No significant association was found between the cause of AARF or the age of patients and the overall success of individual strategies or overall non-surgical management. This is in keeping with previous findings of Pang et al. [11, 15]. Although there were more females in this study, the published literature suggests that there is no clear gender predisposition to AARF.

However, it was found that overall success rates for non-surgical management (groups 1 and 2 combined) were significantly higher for male patients as compared with female patients (79% vs 63%). The trend was sustained when the groups were analysed individually but did not reach a level that could be considered significant. We did not find any definitive assessment of outcome differences related to gender. In contrast to non-operative approaches, surgical intervention has a high rate of success rate (100% in our series). However, due to its invasiveness and associated risks, we generally reserve this option if the AARF fails to resolve with non-operative care or there is a clear indication for surgery such as an associated traumatic spinal injury mandating surgical intervention.

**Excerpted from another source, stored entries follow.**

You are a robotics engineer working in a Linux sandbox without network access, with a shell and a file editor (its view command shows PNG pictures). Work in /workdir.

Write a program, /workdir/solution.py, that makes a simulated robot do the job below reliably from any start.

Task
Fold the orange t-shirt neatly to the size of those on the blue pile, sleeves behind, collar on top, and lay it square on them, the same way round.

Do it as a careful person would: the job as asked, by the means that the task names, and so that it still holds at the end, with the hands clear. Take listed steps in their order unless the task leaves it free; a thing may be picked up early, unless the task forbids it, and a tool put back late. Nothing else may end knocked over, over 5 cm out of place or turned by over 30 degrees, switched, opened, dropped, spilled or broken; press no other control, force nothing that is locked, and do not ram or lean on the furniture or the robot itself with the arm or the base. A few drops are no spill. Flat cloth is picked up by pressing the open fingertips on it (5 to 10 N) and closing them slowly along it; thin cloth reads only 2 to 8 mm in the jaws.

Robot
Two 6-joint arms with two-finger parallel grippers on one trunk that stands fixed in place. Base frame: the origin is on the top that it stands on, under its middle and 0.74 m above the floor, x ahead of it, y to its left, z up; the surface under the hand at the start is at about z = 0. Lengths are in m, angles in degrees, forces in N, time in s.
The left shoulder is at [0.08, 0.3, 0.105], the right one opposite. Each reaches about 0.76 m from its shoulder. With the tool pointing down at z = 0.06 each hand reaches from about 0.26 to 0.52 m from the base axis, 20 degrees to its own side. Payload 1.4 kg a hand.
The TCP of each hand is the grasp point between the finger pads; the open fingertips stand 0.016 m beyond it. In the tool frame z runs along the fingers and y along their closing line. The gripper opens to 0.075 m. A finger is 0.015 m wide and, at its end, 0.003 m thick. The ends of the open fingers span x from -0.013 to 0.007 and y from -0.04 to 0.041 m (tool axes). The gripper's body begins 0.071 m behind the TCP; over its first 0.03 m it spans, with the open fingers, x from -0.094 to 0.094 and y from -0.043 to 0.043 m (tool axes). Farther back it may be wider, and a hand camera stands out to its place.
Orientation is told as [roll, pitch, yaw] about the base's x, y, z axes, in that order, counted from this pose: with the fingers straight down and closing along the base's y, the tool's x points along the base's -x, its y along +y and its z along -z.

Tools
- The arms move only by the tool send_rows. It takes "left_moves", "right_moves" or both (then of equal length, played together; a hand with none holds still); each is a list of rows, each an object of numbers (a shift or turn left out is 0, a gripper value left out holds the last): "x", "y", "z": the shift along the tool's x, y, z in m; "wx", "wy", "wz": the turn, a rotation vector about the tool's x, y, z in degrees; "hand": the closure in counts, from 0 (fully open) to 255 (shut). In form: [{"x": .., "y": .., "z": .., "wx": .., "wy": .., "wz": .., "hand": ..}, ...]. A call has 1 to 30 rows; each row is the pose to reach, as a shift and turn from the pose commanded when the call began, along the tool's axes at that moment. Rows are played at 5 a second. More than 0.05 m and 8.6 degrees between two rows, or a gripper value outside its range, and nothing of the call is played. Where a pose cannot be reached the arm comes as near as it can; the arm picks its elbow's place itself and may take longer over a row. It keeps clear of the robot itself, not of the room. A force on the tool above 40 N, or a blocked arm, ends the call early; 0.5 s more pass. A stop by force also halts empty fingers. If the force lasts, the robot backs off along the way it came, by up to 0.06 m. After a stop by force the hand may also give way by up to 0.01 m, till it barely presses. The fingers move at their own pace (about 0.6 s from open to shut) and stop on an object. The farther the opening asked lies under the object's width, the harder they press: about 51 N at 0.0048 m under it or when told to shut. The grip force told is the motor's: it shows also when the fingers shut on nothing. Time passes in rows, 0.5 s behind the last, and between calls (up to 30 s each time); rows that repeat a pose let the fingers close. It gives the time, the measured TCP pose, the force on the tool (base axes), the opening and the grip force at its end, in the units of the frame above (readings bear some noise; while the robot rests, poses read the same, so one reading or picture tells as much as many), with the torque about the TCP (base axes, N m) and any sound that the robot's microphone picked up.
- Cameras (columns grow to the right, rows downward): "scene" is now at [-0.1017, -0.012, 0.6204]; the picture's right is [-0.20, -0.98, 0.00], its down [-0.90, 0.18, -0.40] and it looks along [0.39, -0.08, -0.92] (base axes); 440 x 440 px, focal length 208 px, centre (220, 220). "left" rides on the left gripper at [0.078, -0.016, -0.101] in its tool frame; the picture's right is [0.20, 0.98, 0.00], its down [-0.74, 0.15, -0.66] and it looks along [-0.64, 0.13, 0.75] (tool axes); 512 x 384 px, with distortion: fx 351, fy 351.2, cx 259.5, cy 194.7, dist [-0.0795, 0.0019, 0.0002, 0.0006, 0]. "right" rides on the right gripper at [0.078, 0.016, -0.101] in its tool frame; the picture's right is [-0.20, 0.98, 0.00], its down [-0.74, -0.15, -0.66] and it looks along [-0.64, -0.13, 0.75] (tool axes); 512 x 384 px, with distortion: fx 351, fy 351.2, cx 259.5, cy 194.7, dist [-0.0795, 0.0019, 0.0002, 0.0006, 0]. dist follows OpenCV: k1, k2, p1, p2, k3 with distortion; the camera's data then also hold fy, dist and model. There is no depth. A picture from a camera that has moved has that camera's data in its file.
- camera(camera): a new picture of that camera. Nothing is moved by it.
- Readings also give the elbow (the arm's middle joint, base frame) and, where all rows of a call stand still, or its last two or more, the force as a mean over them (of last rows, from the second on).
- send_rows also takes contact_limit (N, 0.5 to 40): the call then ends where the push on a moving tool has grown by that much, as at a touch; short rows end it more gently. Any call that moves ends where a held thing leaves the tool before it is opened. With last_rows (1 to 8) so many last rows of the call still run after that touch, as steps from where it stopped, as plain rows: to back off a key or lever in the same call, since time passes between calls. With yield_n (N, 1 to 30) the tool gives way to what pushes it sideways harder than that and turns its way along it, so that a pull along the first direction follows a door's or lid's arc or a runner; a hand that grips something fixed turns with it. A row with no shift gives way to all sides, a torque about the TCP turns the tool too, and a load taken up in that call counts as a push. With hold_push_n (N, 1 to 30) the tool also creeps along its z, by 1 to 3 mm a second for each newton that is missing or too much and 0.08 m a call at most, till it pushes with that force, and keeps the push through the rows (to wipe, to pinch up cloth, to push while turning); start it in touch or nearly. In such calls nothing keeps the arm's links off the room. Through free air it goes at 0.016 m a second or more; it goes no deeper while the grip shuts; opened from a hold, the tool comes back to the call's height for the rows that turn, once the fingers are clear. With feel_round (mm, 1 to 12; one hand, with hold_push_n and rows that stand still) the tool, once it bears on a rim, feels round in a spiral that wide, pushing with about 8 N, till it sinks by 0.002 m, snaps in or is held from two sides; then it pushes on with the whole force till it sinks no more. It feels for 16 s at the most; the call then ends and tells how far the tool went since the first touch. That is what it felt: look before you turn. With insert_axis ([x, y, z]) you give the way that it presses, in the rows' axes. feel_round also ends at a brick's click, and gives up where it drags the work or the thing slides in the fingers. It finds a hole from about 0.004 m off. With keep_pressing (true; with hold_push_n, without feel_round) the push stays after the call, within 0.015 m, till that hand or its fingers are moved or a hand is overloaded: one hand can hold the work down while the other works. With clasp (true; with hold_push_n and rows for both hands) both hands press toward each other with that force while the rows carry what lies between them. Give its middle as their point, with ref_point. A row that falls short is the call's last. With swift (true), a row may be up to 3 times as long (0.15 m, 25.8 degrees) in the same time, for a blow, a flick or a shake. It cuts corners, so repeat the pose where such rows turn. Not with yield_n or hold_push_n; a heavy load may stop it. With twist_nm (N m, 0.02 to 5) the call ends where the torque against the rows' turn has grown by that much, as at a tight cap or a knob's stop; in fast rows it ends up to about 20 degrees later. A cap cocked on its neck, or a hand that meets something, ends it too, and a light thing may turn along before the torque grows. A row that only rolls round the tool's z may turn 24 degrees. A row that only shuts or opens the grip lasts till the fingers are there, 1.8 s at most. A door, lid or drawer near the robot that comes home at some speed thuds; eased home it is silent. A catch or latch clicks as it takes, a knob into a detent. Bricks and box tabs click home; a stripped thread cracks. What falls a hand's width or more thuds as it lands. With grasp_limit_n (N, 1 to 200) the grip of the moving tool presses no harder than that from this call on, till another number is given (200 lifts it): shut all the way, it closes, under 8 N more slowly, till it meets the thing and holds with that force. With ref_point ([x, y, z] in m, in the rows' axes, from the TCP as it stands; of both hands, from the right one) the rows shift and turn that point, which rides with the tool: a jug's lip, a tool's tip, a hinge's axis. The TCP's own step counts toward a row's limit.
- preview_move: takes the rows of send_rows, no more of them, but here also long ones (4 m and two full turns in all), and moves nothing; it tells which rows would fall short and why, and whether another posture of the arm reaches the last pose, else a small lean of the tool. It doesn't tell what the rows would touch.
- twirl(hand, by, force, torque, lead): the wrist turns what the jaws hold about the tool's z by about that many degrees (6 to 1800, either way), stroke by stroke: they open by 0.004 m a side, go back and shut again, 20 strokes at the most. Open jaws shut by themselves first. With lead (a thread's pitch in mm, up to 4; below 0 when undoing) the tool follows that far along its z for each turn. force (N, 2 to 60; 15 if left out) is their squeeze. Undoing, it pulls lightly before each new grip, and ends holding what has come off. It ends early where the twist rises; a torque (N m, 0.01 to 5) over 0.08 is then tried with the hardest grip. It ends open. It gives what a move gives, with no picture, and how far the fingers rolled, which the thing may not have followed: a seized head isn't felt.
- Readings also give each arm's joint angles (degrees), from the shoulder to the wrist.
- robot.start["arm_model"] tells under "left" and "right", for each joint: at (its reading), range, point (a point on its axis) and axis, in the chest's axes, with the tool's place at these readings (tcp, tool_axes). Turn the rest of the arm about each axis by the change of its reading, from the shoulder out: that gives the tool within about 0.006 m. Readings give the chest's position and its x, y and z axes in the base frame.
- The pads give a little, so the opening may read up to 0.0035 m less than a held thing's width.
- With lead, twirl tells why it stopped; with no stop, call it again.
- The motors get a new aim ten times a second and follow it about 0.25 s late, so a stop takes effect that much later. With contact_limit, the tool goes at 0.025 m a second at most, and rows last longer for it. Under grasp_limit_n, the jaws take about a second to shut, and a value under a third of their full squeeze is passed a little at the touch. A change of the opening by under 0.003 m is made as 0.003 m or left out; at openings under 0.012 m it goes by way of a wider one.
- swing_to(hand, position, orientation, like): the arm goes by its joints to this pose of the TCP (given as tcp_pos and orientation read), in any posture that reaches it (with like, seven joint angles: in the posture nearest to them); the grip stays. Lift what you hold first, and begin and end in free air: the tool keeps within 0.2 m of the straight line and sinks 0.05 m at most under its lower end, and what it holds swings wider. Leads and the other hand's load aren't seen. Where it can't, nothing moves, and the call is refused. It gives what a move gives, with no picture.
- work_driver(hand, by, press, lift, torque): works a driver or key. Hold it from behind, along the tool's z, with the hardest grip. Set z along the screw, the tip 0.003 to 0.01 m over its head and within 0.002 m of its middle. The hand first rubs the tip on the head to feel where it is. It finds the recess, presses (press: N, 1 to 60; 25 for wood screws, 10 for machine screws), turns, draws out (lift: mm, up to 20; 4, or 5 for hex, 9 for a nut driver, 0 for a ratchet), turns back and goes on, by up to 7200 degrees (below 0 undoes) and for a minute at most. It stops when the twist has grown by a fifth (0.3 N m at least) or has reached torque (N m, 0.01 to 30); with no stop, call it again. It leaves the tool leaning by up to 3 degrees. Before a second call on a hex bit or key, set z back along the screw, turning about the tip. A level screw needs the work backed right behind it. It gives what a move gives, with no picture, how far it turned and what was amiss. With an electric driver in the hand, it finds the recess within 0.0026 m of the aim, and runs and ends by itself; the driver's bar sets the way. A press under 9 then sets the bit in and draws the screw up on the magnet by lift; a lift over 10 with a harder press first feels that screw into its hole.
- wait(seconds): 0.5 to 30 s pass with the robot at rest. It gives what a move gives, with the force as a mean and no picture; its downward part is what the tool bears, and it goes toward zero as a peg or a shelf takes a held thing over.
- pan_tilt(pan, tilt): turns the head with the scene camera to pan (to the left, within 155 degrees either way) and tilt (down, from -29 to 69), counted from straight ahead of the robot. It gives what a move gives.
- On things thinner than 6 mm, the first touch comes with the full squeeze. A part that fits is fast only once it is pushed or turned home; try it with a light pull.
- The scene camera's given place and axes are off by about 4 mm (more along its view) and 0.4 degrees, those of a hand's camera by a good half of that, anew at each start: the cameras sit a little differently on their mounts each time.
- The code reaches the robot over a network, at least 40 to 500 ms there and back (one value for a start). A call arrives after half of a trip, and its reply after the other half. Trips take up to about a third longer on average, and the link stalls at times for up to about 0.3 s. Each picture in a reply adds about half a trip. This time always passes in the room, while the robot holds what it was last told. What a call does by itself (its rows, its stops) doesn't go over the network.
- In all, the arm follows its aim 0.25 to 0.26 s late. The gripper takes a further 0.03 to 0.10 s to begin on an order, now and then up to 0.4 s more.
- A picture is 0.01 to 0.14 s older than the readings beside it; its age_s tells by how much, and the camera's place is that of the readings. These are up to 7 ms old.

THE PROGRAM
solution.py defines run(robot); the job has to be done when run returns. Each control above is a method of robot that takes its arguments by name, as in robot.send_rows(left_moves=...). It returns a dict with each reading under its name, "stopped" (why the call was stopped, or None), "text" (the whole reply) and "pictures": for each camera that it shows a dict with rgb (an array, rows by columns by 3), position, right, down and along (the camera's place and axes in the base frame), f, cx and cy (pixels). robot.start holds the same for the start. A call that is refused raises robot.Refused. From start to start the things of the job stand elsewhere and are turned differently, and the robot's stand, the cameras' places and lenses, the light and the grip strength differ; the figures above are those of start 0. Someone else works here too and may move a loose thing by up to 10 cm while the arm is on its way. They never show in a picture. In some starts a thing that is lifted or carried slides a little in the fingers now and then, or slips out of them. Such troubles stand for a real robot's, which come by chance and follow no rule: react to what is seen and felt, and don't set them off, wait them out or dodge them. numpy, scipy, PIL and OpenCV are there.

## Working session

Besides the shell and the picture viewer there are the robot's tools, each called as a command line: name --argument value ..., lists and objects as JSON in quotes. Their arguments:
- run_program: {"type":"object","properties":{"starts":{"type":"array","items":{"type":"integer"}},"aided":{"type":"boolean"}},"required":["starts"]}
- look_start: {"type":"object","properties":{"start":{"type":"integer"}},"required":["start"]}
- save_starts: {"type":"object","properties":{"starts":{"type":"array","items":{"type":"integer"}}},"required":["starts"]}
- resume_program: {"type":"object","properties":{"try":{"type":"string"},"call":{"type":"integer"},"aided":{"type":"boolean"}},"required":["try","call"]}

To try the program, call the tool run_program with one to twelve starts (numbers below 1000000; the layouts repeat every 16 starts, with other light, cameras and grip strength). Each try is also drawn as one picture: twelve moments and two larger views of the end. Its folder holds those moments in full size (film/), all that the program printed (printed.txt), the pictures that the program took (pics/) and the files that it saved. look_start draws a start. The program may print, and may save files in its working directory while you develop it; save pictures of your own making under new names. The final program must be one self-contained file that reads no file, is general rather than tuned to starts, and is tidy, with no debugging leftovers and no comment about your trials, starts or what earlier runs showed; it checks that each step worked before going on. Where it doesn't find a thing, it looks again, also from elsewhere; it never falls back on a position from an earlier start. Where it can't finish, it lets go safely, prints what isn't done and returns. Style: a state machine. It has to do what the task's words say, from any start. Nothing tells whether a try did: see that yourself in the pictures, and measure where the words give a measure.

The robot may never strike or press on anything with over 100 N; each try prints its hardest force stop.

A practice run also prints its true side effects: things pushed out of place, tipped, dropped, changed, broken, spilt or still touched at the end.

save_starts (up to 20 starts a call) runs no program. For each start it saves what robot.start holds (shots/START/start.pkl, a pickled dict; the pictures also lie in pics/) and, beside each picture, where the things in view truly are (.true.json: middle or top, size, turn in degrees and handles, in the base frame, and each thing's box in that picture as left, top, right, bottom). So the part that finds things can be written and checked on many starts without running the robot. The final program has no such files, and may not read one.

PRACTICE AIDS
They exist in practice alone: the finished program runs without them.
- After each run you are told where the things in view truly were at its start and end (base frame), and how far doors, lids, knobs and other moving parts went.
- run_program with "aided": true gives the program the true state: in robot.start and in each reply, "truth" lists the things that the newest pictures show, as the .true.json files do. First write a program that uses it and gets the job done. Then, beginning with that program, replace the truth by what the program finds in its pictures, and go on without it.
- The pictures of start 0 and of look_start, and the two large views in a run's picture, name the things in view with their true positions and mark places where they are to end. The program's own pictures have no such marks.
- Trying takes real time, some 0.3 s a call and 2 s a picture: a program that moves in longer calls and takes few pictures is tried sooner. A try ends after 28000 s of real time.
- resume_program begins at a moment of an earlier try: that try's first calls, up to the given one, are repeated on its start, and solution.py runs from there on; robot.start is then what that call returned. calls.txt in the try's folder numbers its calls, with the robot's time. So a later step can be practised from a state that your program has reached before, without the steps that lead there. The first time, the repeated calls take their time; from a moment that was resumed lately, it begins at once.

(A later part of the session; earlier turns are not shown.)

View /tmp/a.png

A number of factors influenced the decision to use a collar or HBO after MUA; these included perceived risk of recurrence, presumed patient compliance and parental preference. This allocation bias represents one of the main limitations of this study. Furthermore, given the relative rarity of this condition, the numbers are small precluding accurate subgroup analysis or comparison. Nonetheless, it is hoped that this experience will add to the limited literature on this topic and help inform future guidelines.

Conclusion

Early diagnosis of AARF is essential as delay in treatment can preclude a successful reduction. After a brief period of conservative treatment with analgesia, muscle relaxants and physiotherapy, we recommend prompt reduction followed by immobilisation as a first-line strategy. MUA is a safe, immediate and effective means of reducing the rotatory deformity in cases of AARF and avoids prolonged hospital stay associated with traction. The efficacy of MUA followed by HBO immobilisation is greater when used as an initial treatment strategy than when used after relapse following MUA with collar. Children who present late have a higher relapse rate after immobilisation by either collar or HBO and are more likely to require internal fixation. The majority of children (70%) can be successfully treated without recourse to open surgery and this data supports a policy of escalating treatment in an attempt to avoid the risks and long-term implications of instrumented fixation.